Editoriali
FARSI PAGARE PER FARSI RISPETTARE
La felicità non ha prezzo, dicono i saggi, eppure non costa nulla. Ma se usciamo dal campo dei sentimenti e degli affetti, e dalla dimensione spirituale scendiamo a quella materiale, ci rendiamo conto che tutto ha un costo, e di conseguenza anche un prezzo.
Questo processo logico ci porta a pensare che più il prezzo è elevato, più siamo portati ad associarlo ad un valore effettivo, reale e tangibile.
Ciò che davvero fa la differenza non è, purtroppo, il valore reale, ma quello che gli attribuiamo, in base alle nostre categorie mentali ed alle convenzioni comunemente accettate. Un diamante è prezioso perché tutti sanno che è caro, ma anche perché chi detiene il monopolio mantiene il giusto equilibrio fra la domanda e l’offerta.
Dove invece vige il regime di libera concorrenza, e si parla di beni o servizi, il prezzo è determinato da due fattori, fra loro concorrenti: da quanto costa al fornitore, e da quanto può pagare il cliente.
Un costo che mostra, sul lungo periodo, un andamento crescente, per effetto dello sviluppo tecnologico e sociale, a volte turbato dalle fluttuazioni del costo dell’energia.
Quando macchine e manodopera costavano poco, il costo energetico, per quanto contenuto in valore assoluto, aveva un’incidenza molto elevata sul costo complessivo dei servizi; oggi che la tendenza si è invertita, la bolletta energetica è passata sempre più in secondo piano.
Il vistoso calo del gasolio, di cui le imprese hanno goduto nel 2015, non ha avuto però un riscontro diretto sui costi d’uso delle macchine, per una serie di fattori ai quali non è del tutto estraneo il prelievo fiscale.
Il taglio alle assegnazioni di gasolio agricolo, deciso dal governo Renzi con la legge di stabilità 2015, ha obbligato le imprese ad acquistare prodotto ad accisa piena per circa un quarto del fabbisogno, con un aggravio di circa 13 centesimi al litro.
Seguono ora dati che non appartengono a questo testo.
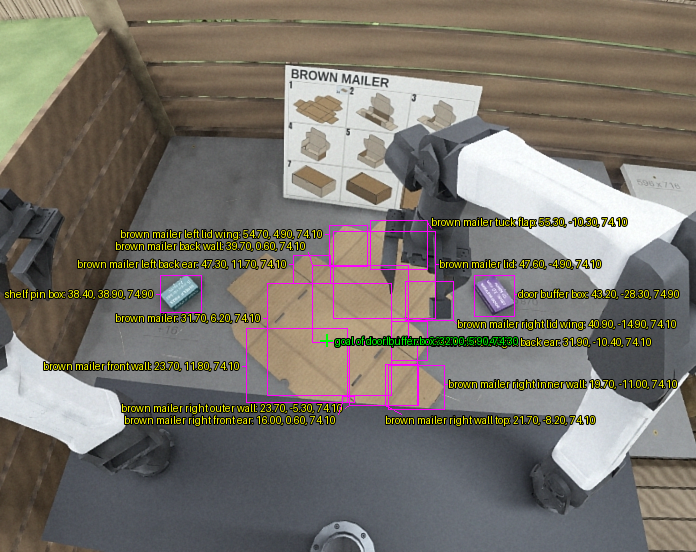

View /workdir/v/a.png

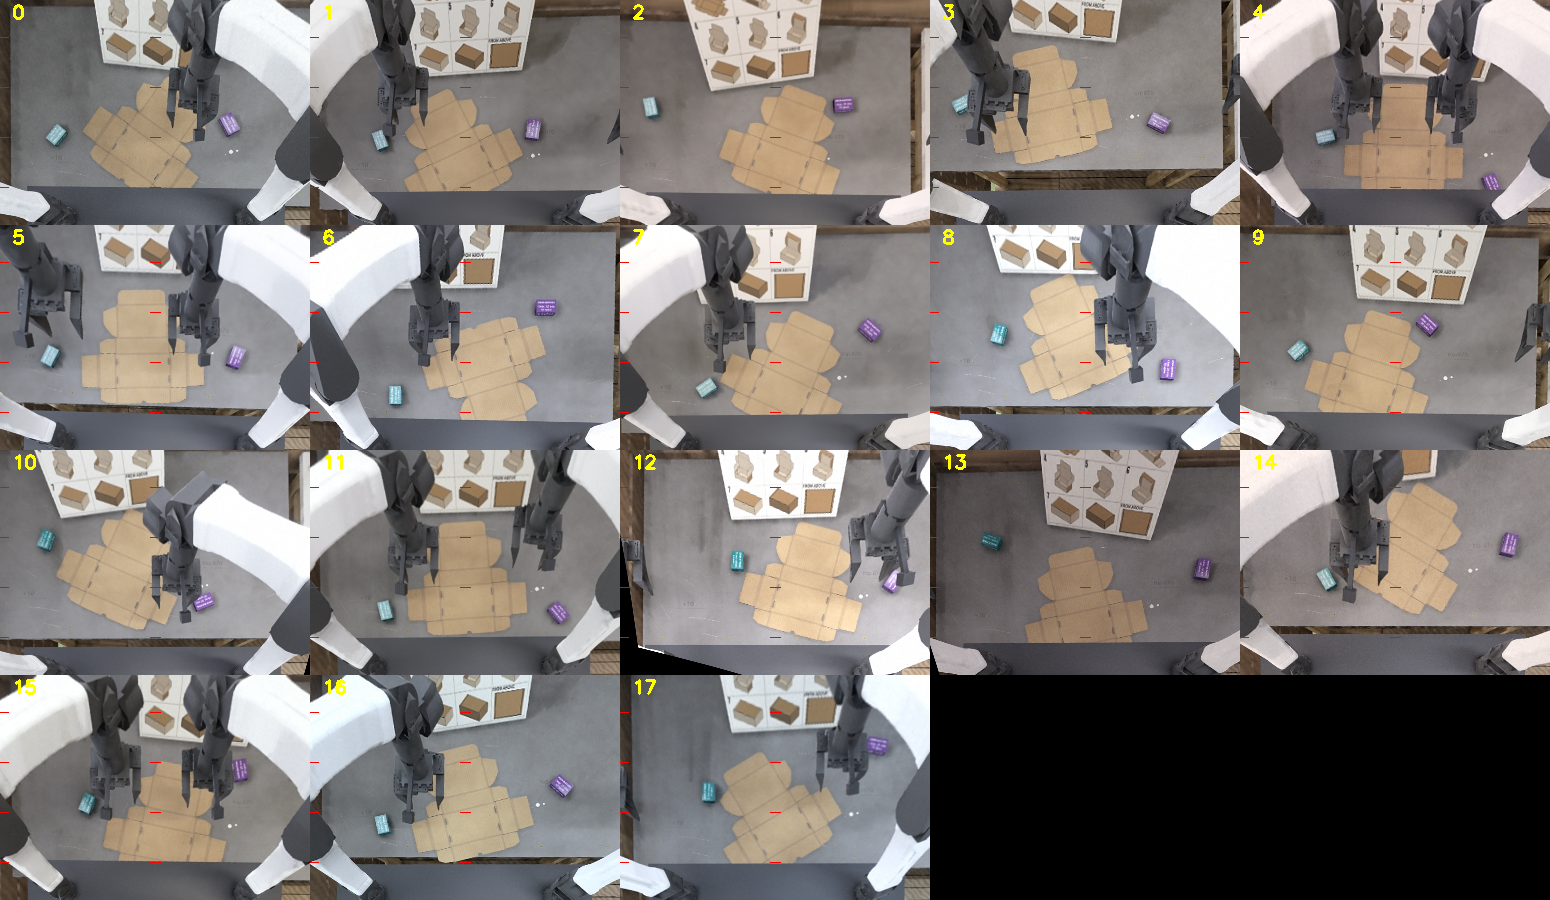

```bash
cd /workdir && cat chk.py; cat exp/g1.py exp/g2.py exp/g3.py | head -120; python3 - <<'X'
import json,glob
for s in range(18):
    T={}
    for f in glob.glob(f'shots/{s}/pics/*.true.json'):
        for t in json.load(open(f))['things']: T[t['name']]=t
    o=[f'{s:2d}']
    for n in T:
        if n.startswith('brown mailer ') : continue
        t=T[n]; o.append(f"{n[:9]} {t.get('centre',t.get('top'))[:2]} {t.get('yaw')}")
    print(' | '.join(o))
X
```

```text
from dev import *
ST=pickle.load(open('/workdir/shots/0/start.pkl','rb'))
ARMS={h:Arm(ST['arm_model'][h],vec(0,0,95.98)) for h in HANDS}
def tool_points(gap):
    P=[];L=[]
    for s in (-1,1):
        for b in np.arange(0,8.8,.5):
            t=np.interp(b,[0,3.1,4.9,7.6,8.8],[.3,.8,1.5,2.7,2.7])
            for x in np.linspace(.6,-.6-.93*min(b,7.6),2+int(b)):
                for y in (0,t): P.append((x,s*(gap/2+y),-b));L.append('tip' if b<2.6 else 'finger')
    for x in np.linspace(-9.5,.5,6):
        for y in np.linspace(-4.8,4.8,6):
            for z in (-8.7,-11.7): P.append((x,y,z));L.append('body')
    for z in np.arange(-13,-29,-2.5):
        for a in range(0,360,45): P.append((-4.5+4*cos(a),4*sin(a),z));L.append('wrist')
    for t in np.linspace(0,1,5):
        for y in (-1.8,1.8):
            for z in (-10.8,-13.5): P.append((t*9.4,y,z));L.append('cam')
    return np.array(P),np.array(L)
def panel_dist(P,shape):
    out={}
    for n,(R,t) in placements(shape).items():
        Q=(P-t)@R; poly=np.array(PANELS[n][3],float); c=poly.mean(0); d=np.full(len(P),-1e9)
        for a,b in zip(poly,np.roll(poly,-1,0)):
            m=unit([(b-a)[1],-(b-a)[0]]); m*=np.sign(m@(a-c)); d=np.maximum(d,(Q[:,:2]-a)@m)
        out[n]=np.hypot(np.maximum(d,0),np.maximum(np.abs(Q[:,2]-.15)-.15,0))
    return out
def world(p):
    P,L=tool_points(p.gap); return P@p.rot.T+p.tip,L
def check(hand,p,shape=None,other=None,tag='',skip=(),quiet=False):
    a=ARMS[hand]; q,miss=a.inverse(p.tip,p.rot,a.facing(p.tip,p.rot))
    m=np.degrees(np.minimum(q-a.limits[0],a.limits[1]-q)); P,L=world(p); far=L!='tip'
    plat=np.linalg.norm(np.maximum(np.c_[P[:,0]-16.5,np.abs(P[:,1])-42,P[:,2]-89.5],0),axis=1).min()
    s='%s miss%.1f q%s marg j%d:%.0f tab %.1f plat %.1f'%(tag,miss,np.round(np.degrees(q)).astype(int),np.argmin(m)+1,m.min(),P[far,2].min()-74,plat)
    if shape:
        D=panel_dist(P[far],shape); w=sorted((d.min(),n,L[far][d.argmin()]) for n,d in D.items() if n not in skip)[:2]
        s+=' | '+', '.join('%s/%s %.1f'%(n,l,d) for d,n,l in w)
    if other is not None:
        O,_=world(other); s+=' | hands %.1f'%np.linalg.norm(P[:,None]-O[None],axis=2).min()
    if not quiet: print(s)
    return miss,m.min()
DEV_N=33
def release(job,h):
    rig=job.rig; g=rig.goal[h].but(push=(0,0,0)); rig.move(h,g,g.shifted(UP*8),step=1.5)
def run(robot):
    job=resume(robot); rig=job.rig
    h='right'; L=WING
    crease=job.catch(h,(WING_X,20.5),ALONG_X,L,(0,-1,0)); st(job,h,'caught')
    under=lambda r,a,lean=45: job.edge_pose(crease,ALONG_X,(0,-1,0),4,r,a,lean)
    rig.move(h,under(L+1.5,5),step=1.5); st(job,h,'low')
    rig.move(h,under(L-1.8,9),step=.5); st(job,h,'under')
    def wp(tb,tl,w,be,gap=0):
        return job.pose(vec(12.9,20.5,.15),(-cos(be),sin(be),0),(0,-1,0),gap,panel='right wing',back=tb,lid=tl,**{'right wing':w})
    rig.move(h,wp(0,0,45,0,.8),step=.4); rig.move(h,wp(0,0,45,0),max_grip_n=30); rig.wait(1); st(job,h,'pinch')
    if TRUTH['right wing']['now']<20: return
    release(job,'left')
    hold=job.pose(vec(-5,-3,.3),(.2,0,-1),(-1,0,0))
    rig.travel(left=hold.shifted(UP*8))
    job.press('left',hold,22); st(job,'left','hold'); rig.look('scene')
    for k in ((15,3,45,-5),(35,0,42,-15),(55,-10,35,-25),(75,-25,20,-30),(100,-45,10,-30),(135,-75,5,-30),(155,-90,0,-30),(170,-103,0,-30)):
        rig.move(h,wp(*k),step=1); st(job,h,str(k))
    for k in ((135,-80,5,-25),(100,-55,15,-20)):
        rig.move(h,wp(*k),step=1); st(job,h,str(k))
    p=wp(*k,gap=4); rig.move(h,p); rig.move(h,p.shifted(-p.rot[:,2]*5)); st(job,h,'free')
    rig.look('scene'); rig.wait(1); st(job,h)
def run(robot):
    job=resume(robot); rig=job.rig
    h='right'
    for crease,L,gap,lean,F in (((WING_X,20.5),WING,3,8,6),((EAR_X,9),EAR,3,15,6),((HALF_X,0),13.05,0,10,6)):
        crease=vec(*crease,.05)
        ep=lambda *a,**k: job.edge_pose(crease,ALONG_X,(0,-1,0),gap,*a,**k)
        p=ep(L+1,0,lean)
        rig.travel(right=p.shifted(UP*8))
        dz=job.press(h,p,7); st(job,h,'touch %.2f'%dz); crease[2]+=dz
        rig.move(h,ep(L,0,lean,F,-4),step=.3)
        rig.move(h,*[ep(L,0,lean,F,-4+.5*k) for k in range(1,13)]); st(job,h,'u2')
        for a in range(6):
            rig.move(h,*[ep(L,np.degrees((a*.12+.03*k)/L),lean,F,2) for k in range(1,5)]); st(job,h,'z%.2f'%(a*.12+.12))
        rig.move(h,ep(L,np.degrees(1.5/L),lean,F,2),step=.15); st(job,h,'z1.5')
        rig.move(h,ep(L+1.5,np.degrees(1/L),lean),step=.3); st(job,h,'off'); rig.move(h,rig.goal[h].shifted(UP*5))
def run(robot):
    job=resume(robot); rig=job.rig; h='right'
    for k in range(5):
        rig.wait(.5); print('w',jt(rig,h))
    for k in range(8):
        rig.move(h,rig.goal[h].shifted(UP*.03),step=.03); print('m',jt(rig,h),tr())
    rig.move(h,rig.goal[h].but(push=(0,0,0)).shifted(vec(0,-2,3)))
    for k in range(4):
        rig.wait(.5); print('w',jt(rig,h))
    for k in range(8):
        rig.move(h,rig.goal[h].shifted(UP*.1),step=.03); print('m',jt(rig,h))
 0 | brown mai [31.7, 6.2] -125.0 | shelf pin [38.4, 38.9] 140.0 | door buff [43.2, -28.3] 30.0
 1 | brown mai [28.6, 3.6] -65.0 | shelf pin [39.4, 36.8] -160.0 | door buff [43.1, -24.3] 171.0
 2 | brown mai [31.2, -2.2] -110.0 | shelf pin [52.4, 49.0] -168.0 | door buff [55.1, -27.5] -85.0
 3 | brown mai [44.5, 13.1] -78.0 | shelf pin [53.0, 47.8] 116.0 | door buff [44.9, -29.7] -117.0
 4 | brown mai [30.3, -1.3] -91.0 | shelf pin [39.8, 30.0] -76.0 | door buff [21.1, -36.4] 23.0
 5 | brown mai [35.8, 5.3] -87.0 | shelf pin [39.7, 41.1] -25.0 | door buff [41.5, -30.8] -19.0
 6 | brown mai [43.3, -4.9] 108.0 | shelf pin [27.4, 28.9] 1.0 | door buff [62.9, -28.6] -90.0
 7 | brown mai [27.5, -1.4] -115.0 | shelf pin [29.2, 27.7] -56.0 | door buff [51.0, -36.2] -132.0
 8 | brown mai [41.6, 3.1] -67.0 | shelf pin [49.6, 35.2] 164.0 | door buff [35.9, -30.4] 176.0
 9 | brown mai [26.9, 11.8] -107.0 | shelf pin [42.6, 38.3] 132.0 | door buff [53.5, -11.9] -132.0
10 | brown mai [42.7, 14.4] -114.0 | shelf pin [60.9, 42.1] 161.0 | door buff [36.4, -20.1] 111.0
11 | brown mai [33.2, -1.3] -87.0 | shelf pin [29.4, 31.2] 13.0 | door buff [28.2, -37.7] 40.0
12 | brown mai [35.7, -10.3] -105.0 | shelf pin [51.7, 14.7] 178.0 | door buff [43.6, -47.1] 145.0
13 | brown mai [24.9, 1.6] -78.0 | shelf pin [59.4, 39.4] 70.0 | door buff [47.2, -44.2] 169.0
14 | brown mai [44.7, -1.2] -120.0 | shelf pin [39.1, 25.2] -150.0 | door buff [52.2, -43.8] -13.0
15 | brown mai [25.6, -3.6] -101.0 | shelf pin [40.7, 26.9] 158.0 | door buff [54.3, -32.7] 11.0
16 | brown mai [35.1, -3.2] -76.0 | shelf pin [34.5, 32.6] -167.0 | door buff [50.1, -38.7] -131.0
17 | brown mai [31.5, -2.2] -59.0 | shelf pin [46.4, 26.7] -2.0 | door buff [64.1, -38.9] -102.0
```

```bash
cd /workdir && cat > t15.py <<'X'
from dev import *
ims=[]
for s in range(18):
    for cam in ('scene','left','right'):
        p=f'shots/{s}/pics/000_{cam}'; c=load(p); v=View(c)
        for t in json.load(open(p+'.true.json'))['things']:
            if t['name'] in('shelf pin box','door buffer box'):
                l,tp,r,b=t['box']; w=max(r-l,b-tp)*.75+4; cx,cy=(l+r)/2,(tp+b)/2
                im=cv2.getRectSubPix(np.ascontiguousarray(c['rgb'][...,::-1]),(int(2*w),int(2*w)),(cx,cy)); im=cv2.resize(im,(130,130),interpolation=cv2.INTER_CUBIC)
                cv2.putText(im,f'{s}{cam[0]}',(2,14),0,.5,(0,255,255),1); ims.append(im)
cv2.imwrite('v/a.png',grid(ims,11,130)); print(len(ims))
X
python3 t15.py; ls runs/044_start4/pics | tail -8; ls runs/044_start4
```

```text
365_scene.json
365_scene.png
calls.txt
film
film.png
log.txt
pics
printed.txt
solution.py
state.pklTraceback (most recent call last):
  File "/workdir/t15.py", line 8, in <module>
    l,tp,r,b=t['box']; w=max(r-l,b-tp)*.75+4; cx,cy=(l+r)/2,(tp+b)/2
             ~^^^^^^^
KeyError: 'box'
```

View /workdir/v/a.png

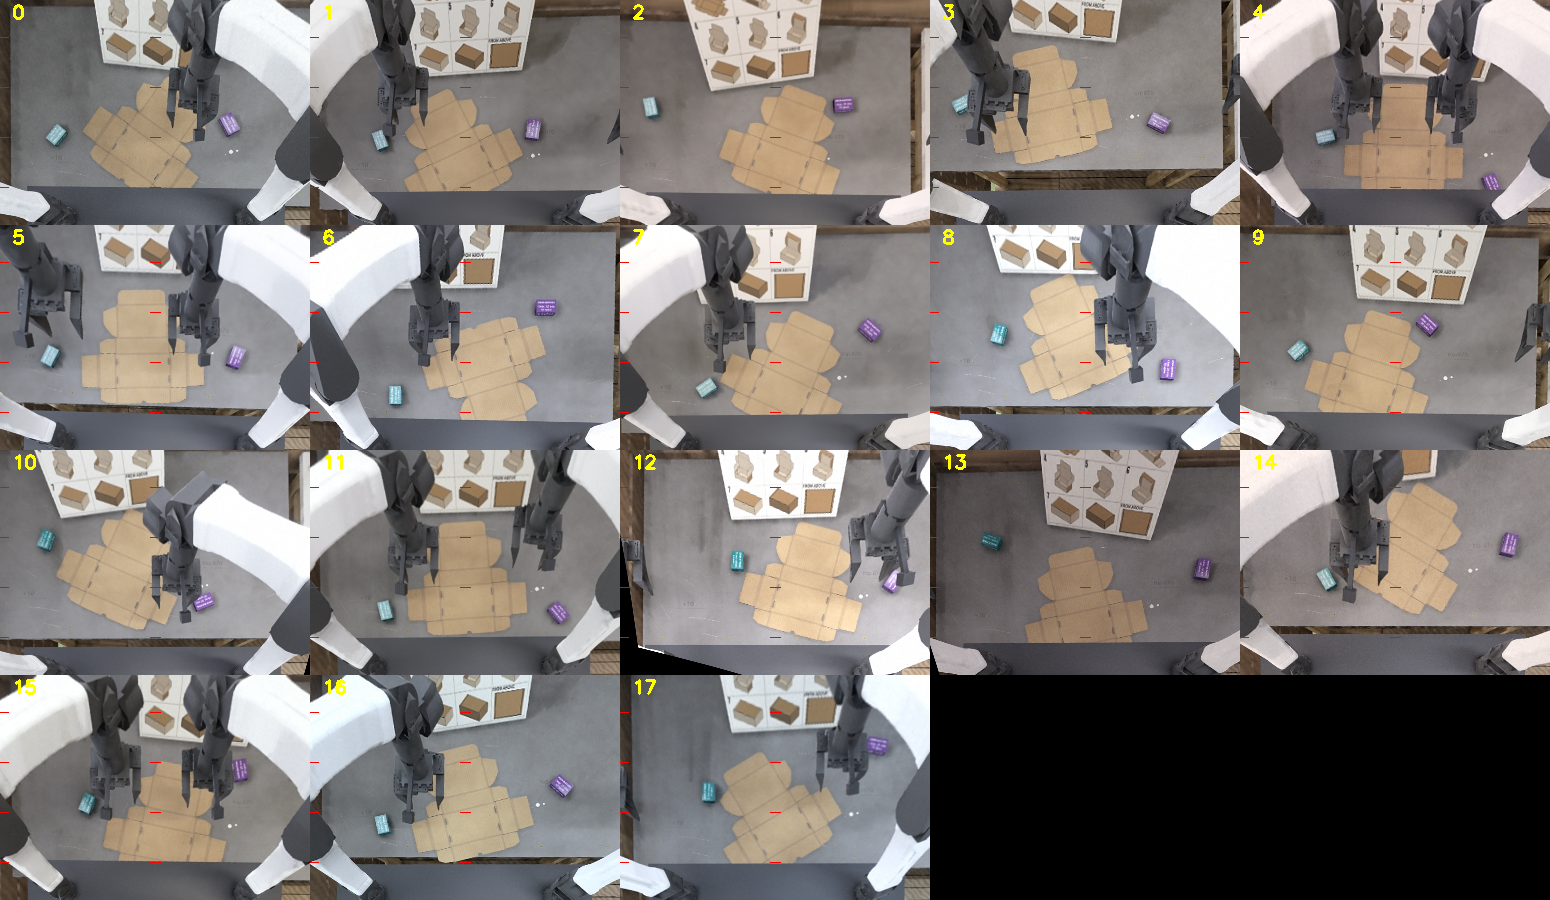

A questo si è aggiunto il trascinamento dovuto all’andamento dei costi delle materie prime registratosi negli anni precedenti, che ha portato ad aumenti nei costi delle macchine, dei materiali di consumo e dei ricambi. Non trascurabile, anche se poco visibile, è stata la compensazione fra le varie voci di costo, favorita dalla diminuzione del costo energetico: chi era rimasto al palo con gli aumenti, ha approfittato dell’occasione.
L’insieme di questi fattori, tutti concorrenti, ha di fatto compensato i circa 30 centesimi al litro della diminuzione del prezzo dei carburanti, anche per effetto della ridotta incidenza del costo energetico su quello totale, che oggi oscilla dal 10 al 25% a seconda della lavorazione.
Non hanno quindi alcun significato le proposte – avanzate lo scorso anno – di diminuire i prezzi dei servizi agromeccanici, in gran parte compensati da altre voci: semmai devono costituire uno stimolo a riflettere sul rapporto fra costi e prezzi, vera chiave di volta della marginalità.
Ogni impresa – per definizione – nasce e si sviluppa al solo scopo di produrre utili: senza margine non c’è impresa, e senza impresa non c’è sviluppo.
In un settore, come quello primario, in cui per anni si è cercato di tenere gli agricoltori lontani dall’analisi dei costi – e la recente proroga degli esoneri contabili ne è un esempio – parlare di profitto può persino sembrare anacronistico.
Eppure le imprese agromeccaniche, mai sfiorate da provvidenze pubbliche significative, hanno saputo progredire, conquistando spazi sempre più ampi, solo facendo utili: utili per remunerare l’immenso capitale investito, per la legittima soddisfazione di avere creato aziende solide e credibili, ma anche per investire sull’innovazione e sul futuro.
Per questo è necessario, ma vorrei dire indispensabile, che ogni impresa faccia valere il proprio ruolo, la propria competenza e professionalità, la propria autorevolezza sul mercato, per sconfiggere gli effetti negativi della concorrenza, quelli che portano alla dismissione e alla rovina.
Solo facendo qualità si può sfuggire alla logica del ribasso, che è prima di tutto svalutazione di sé e del proprio lavoro: se il cliente percepisce il contoterzista come un partner serio, affidabile e sicuro, anche dal punto di vista della solidità finanziaria, il prezzo può essere oggetto di discussione, ma non di imposizione o di monopolio.
Benché la qualità non si faccia solo con le macchine, la capacità di innovare e rinnovare si raggiunge con la disponibilità di capitali e questa, in un periodo di crisi d’identità del sistema creditizio, dipende anche dal capitale proprio dell’impresa.